As the nation struggles to dismantle the institutional racism that has undermined wealth generation in Black families, the National Association of Real Estate Brokers (NAREB) has released its ‘2022 State of Housing in Black America (SHIBA) Report.’ It provides a comprehensive analysis of Black homeownership and the historic barriers Blacks face when seeking to purchase a home and gaining wealth.

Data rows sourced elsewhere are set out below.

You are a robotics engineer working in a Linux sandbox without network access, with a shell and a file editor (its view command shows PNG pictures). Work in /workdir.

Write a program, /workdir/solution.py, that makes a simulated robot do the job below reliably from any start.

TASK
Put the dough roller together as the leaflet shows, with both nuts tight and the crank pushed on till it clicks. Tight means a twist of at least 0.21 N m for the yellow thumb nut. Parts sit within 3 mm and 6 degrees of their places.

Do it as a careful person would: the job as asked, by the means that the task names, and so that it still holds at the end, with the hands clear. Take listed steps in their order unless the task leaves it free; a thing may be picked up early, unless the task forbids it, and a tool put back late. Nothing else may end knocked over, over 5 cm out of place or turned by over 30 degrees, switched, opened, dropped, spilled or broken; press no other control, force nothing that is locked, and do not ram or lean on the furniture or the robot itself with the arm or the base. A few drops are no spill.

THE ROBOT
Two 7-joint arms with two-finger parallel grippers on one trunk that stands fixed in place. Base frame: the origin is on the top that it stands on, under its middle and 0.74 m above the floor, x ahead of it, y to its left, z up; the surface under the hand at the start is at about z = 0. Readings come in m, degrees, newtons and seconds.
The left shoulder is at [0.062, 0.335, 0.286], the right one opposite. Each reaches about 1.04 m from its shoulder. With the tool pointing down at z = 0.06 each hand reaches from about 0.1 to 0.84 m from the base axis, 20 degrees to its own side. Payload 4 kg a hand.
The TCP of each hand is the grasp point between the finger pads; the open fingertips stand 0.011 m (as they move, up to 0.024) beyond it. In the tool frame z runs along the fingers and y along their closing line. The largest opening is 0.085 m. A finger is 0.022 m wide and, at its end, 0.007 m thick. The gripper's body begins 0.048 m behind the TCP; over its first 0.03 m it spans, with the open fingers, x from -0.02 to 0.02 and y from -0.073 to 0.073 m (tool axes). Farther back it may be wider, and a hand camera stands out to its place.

For the first time, the SHIBA report, which was released at NAREB’s annual Black Wealth Summit in Washington, D.C., includes assessments of the impact that natural disasters, climate change, toxic facilities and inland flooding have had on Black families. The report notes the devastation caused in places like New Orleans, La.; Jackson, Miss.; and Flint, Mich.
“We often think of wealth in terms of cash, investments and even Bitcoin, but wealth is also found in the water we drink, the air we breathe and the land on which we live,” said NAREB President Lydia Pope. “It is the sacred duty of community leaders, policy makers and financial industry specialists to lift communities so that all children can thrive and grow up with opportunities for good health, wealth and happiness in their lives.”
The report states: “Race has historically been the main determinant of the placement of toxic facilities in the United States. And decades of redlining and segregation has ensured that Black inner-city communities are home to some of the most deteriorated infrastructure in the nation. Black communities are on the front lines of climate change as a lack of resources and outdated housing stock and infrastructure make them more vulnerable to the adverse effects of extreme weather and climate change.”
The 2022 SHIBA report outlines the status of Black homeownership and the broad challenges that Black families and individuals face when they seek to purchase a home, as well as the impact of new banking trends on their family financial security.
In the first quarter of 2022, the Black homeownership rate was 44.7%, down from 45.3% in 2020. The Black/White homeownership disparity was 23.8% in 1970 and climbed to over 31 percentage points by 2019. In 2022 the homeownership gap is still “an astounding” 30%, the report states, continuing a two-decades trend of an expanding homeownership gap between Blacks and Whites. Equally important, the current Black homeownership rate remains far below its peak recorded in 2004, when Black homeownership exceeded 49%.
The report also analyzes the recent trend of non-deposit lenders, such as Fintech companies, increasing their market share of mortgages, and the impact on other bank related functions.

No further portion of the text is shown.